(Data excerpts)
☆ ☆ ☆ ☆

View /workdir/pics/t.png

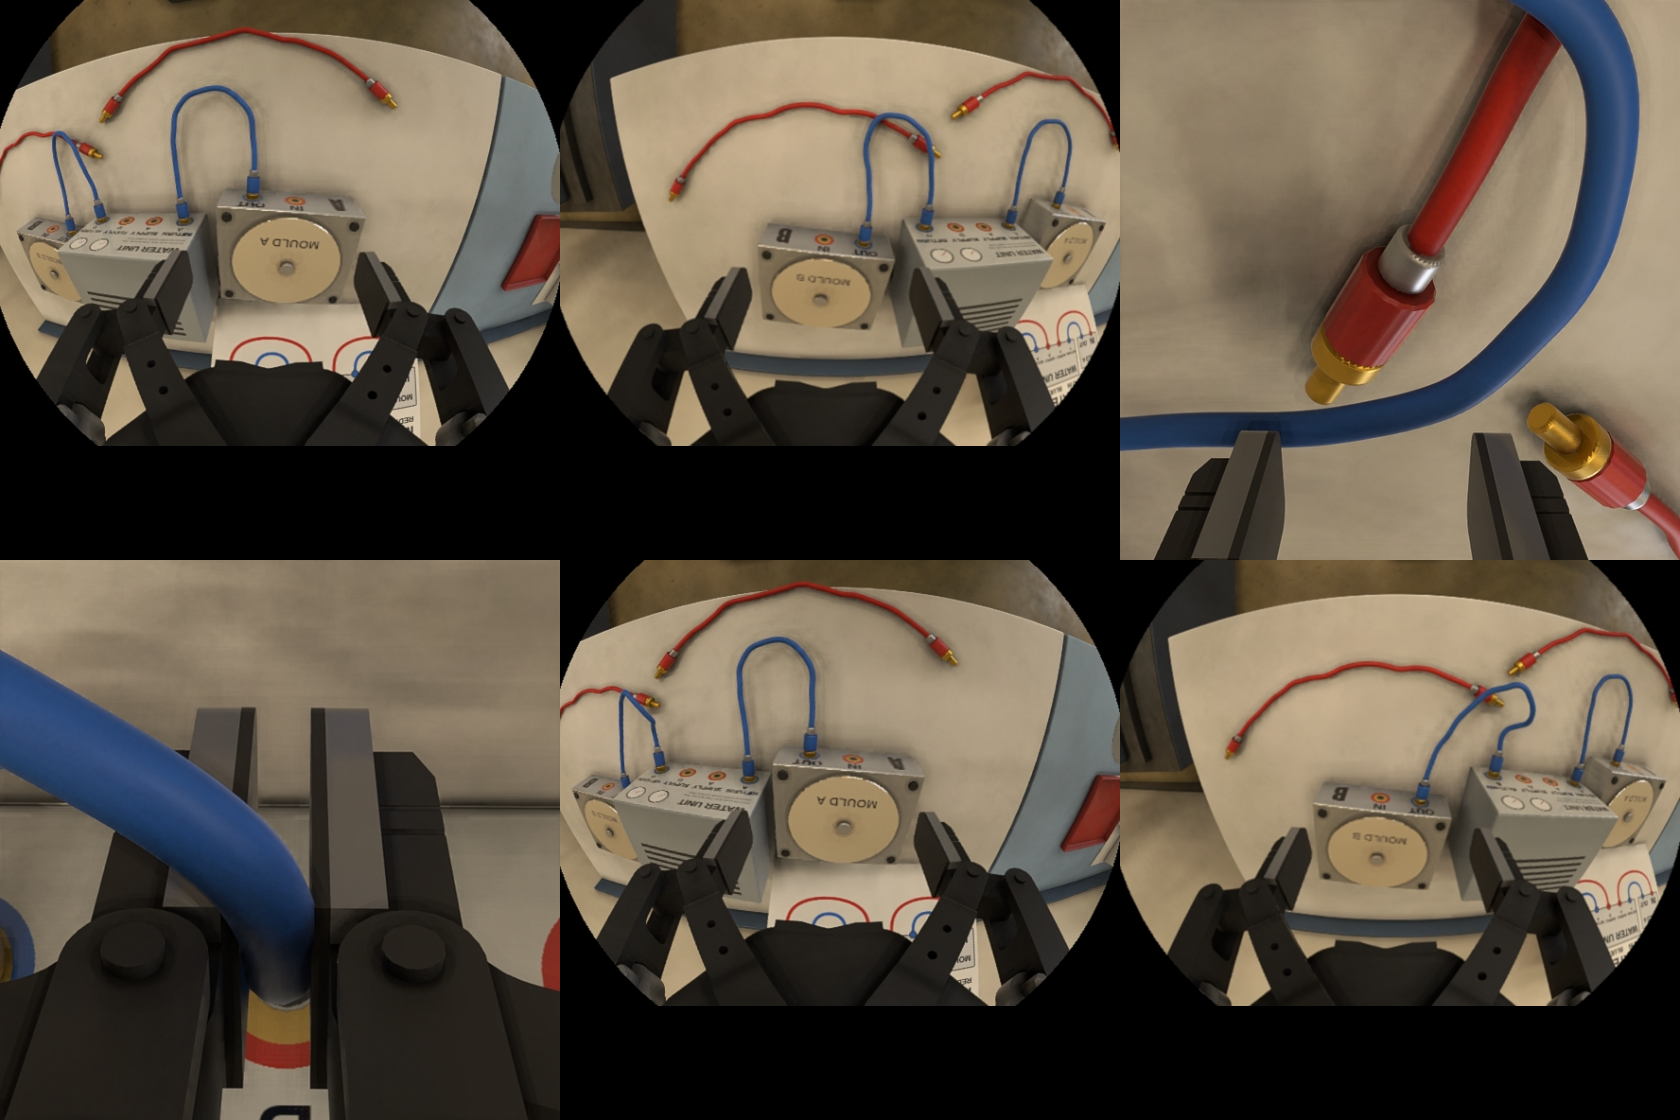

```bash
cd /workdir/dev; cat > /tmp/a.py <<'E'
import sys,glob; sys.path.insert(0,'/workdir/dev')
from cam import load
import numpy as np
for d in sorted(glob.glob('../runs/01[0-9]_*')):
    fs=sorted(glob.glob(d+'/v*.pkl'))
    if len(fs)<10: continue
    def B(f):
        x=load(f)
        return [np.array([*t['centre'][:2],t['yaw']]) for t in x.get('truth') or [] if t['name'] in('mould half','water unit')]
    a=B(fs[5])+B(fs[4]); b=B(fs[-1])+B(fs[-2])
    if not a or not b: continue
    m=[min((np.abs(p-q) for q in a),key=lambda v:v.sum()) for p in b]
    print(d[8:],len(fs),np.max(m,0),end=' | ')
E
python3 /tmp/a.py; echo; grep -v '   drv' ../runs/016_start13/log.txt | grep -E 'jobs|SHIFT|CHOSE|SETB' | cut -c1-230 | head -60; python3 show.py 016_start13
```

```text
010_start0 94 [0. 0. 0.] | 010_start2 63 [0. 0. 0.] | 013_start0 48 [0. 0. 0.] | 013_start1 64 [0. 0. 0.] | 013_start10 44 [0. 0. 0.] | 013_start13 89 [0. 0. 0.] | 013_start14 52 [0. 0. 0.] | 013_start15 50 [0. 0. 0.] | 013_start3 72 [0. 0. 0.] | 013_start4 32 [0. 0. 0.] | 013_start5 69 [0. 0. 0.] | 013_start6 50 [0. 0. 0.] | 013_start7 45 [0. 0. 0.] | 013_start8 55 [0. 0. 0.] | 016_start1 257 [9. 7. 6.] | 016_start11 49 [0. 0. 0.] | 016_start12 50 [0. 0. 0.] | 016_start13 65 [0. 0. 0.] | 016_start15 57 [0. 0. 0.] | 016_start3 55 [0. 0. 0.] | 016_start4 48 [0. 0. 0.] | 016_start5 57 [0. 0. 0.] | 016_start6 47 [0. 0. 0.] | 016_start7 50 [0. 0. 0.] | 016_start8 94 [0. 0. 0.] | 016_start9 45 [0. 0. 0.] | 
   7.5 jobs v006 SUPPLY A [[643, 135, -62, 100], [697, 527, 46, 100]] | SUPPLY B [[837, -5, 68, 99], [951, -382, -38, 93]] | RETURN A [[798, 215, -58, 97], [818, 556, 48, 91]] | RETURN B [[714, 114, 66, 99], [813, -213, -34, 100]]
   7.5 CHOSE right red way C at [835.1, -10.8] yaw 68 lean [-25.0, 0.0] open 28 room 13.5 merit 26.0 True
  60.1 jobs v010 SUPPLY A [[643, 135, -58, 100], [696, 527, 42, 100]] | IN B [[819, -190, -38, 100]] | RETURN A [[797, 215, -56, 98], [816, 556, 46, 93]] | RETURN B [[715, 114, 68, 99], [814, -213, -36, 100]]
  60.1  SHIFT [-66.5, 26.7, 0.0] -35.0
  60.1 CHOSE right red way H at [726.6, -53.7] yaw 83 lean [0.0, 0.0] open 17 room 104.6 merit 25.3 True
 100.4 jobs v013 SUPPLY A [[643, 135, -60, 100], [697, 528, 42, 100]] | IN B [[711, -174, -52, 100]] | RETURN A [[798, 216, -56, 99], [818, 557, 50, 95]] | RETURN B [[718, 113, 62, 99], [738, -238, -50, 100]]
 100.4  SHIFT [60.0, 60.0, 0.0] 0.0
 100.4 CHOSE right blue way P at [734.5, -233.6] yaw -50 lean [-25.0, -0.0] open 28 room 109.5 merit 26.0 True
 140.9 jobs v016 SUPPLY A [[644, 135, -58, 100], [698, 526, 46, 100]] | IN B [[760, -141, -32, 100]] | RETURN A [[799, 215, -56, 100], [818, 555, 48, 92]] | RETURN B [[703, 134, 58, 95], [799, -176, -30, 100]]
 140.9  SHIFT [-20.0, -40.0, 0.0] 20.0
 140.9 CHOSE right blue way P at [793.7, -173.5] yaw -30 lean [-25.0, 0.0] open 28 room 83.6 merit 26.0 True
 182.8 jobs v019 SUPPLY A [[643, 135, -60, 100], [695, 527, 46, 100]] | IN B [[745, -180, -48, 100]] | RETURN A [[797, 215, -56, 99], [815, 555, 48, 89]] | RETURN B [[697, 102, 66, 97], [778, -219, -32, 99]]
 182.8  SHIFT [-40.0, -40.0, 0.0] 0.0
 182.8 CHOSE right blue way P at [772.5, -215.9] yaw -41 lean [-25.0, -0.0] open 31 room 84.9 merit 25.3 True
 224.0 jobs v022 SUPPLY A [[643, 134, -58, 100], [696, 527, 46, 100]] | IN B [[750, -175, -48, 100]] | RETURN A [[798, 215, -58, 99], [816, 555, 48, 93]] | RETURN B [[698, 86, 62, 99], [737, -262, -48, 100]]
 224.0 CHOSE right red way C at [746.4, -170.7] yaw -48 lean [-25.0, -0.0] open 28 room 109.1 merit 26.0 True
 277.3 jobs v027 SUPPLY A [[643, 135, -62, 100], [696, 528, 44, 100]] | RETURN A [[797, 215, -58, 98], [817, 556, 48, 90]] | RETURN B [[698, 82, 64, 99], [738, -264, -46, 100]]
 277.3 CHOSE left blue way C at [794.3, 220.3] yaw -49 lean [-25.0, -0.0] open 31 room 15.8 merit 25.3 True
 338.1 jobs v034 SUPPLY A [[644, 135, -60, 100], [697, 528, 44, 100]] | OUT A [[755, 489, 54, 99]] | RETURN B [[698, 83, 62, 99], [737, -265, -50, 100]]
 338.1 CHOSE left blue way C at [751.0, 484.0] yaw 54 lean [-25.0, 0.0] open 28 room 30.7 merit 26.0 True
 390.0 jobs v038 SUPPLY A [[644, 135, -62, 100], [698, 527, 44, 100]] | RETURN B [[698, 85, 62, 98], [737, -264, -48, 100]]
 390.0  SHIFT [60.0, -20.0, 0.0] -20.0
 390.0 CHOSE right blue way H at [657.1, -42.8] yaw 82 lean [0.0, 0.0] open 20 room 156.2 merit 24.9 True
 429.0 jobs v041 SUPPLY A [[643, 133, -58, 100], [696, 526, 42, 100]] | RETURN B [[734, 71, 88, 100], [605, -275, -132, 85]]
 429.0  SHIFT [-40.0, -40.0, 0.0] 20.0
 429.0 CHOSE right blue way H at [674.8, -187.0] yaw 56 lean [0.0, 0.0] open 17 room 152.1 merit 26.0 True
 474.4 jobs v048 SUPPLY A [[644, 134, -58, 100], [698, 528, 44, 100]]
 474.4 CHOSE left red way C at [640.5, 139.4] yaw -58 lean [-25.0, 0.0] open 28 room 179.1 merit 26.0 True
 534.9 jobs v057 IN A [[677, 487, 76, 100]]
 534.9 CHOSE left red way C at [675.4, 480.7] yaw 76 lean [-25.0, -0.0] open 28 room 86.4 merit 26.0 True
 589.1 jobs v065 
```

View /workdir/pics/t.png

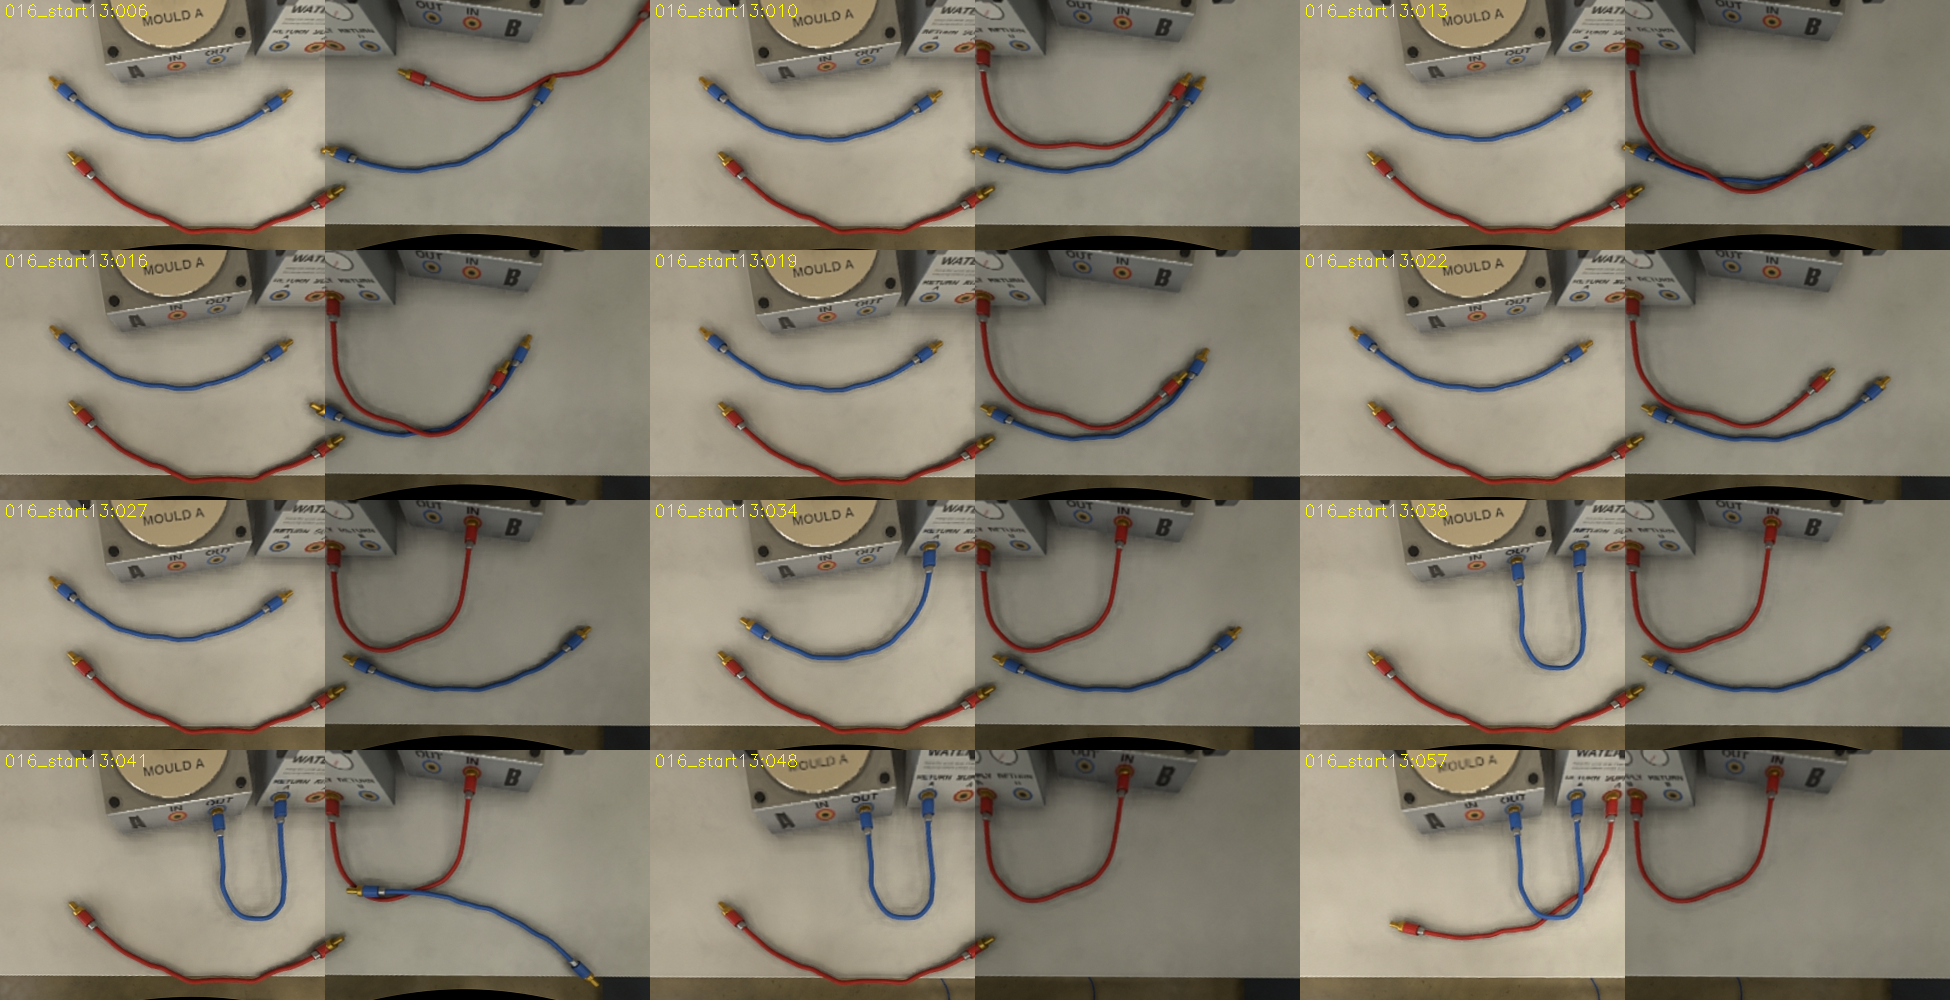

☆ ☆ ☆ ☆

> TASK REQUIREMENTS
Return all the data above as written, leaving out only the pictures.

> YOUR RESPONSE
View /workdir/pics/t.png


```bash
cd /workdir/dev; cat > /tmp/a.py <<'E'
import sys,glob; sys.path.insert(0,'/workdir/dev')
from cam import load
import numpy as np
for d in sorted(glob.glob('../runs/01[0-9]_*')):
    fs=sorted(glob.glob(d+'/v*.pkl'))
    if len(fs)<10: continue
    def B(f):
        x=load(f)
        return [np.array([*t['centre'][:2],t['yaw']]) for t in x.get('truth') or [] if t['name'] in('mould half','water unit')]
    a=B(fs[5])+B(fs[4]); b=B(fs[-1])+B(fs[-2])
    if not a or not b: continue
    m=[min((np.abs(p-q) for q in a),key=lambda v:v.sum()) for p in b]
    print(d[8:],len(fs),np.max(m,0),end=' | ')
E
python3 /tmp/a.py; echo; grep -v '   drv' ../runs/016_start13/log.txt | grep -E 'jobs|SHIFT|CHOSE|SETB' | cut -c1-230 | head -60; python3 show.py 016_start13
```

```text
010_start0 94 [0. 0. 0.] | 010_start2 63 [0. 0. 0.] | 013_start0 48 [0. 0. 0.] | 013_start1 64 [0. 0. 0.] | 013_start10 44 [0. 0. 0.] | 013_start13 89 [0. 0. 0.] | 013_start14 52 [0. 0. 0.] | 013_start15 50 [0. 0. 0.] | 013_start3 72 [0. 0. 0.] | 013_start4 32 [0. 0. 0.] | 013_start5 69 [0. 0. 0.] | 013_start6 50 [0. 0. 0.] | 013_start7 45 [0. 0. 0.] | 013_start8 55 [0. 0. 0.] | 016_start1 257 [9. 7. 6.] | 016_start11 49 [0. 0. 0.] | 016_start12 50 [0. 0. 0.] | 016_start13 65 [0. 0. 0.] | 016_start15 57 [0. 0. 0.] | 016_start3 55 [0. 0. 0.] | 016_start4 48 [0. 0. 0.] | 016_start5 57 [0. 0. 0.] | 016_start6 47 [0. 0. 0.] | 016_start7 50 [0. 0. 0.] | 016_start8 94 [0. 0. 0.] | 016_start9 45 [0. 0. 0.] | 
   7.5 jobs v006 SUPPLY A [[643, 135, -62, 100], [697, 527, 46, 100]] | SUPPLY B [[837, -5, 68, 99], [951, -382, -38, 93]] | RETURN A [[798, 215, -58, 97], [818, 556, 48, 91]] | RETURN B [[714, 114, 66, 99], [813, -213, -34, 100]]
   7.5 CHOSE right red way C at [835.1, -10.8] yaw 68 lean [-25.0, 0.0] open 28 room 13.5 merit 26.0 True
  60.1 jobs v010 SUPPLY A [[643, 135, -58, 100], [696, 527, 42, 100]] | IN B [[819, -190, -38, 100]] | RETURN A [[797, 215, -56, 98], [816, 556, 46, 93]] | RETURN B [[715, 114, 68, 99], [814, -213, -36, 100]]
  60.1  SHIFT [-66.5, 26.7, 0.0] -35.0
  60.1 CHOSE right red way H at [726.6, -53.7] yaw 83 lean [0.0, 0.0] open 17 room 104.6 merit 25.3 True
 100.4 jobs v013 SUPPLY A [[643, 135, -60, 100], [697, 528, 42, 100]] | IN B [[711, -174, -52, 100]] | RETURN A [[798, 216, -56, 99], [818, 557, 50, 95]] | RETURN B [[718, 113, 62, 99], [738, -238, -50, 100]]
 100.4  SHIFT [60.0, 60.0, 0.0] 0.0
 100.4 CHOSE right blue way P at [734.5, -233.6] yaw -50 lean [-25.0, -0.0] open 28 room 109.5 merit 26.0 True
 140.9 jobs v016 SUPPLY A [[644, 135, -58, 100], [698, 526, 46, 100]] | IN B [[760, -141, -32, 100]] | RETURN A [[799, 215, -56, 100], [818, 555, 48, 92]] | RETURN B [[703, 134, 58, 95], [799, -176, -30, 100]]
 140.9  SHIFT [-20.0, -40.0, 0.0] 20.0
 140.9 CHOSE right blue way P at [793.7, -173.5] yaw -30 lean [-25.0, 0.0] open 28 room 83.6 merit 26.0 True
 182.8 jobs v019 SUPPLY A [[643, 135, -60, 100], [695, 527, 46, 100]] | IN B [[745, -180, -48, 100]] | RETURN A [[797, 215, -56, 99], [815, 555, 48, 89]] | RETURN B [[697, 102, 66, 97], [778, -219, -32, 99]]
 182.8  SHIFT [-40.0, -40.0, 0.0] 0.0
 182.8 CHOSE right blue way P at [772.5, -215.9] yaw -41 lean [-25.0, -0.0] open 31 room 84.9 merit 25.3 True
 224.0 jobs v022 SUPPLY A [[643, 134, -58, 100], [696, 527, 46, 100]] | IN B [[750, -175, -48, 100]] | RETURN A [[798, 215, -58, 99], [816, 555, 48, 93]] | RETURN B [[698, 86, 62, 99], [737, -262, -48, 100]]
 224.0 CHOSE right red way C at [746.4, -170.7] yaw -48 lean [-25.0, -0.0] open 28 room 109.1 merit 26.0 True
 277.3 jobs v027 SUPPLY A [[643, 135, -62, 100], [696, 528, 44, 100]] | RETURN A [[797, 215, -58, 98], [817, 556, 48, 90]] | RETURN B [[698, 82, 64, 99], [738, -264, -46, 100]]
 277.3 CHOSE left blue way C at [794.3, 220.3] yaw -49 lean [-25.0, -0.0] open 31 room 15.8 merit 25.3 True
 338.1 jobs v034 SUPPLY A [[644, 135, -60, 100], [697, 528, 44, 100]] | OUT A [[755, 489, 54, 99]] | RETURN B [[698, 83, 62, 99], [737, -265, -50, 100]]
 338.1 CHOSE left blue way C at [751.0, 484.0] yaw 54 lean [-25.0, 0.0] open 28 room 30.7 merit 26.0 True
 390.0 jobs v038 SUPPLY A [[644, 135, -62, 100], [698, 527, 44, 100]] | RETURN B [[698, 85, 62, 98], [737, -264, -48, 100]]
 390.0  SHIFT [60.0, -20.0, 0.0] -20.0
 390.0 CHOSE right blue way H at [657.1, -42.8] yaw 82 lean [0.0, 0.0] open 20 room 156.2 merit 24.9 True
 429.0 jobs v041 SUPPLY A [[643, 133, -58, 100], [696, 526, 42, 100]] | RETURN B [[734, 71, 88, 100], [605, -275, -132, 85]]
 429.0  SHIFT [-40.0, -40.0, 0.0] 20.0
 429.0 CHOSE right blue way H at [674.8, -187.0] yaw 56 lean [0.0, 0.0] open 17 room 152.1 merit 26.0 True
 474.4 jobs v048 SUPPLY A [[644, 134, -58, 100], [698, 528, 44, 100]]
 474.4 CHOSE left red way C at [640.5, 139.4] yaw -58 lean [-25.0, 0.0] open 28 room 179.1 merit 26.0 True
 534.9 jobs v057 IN A [[677, 487, 76, 100]]
 534.9 CHOSE left red way C at [675.4, 480.7] yaw 76 lean [-25.0, -0.0] open 28 room 86.4 merit 26.0 True
 589.1 jobs v065 
```

View /workdir/pics/t.png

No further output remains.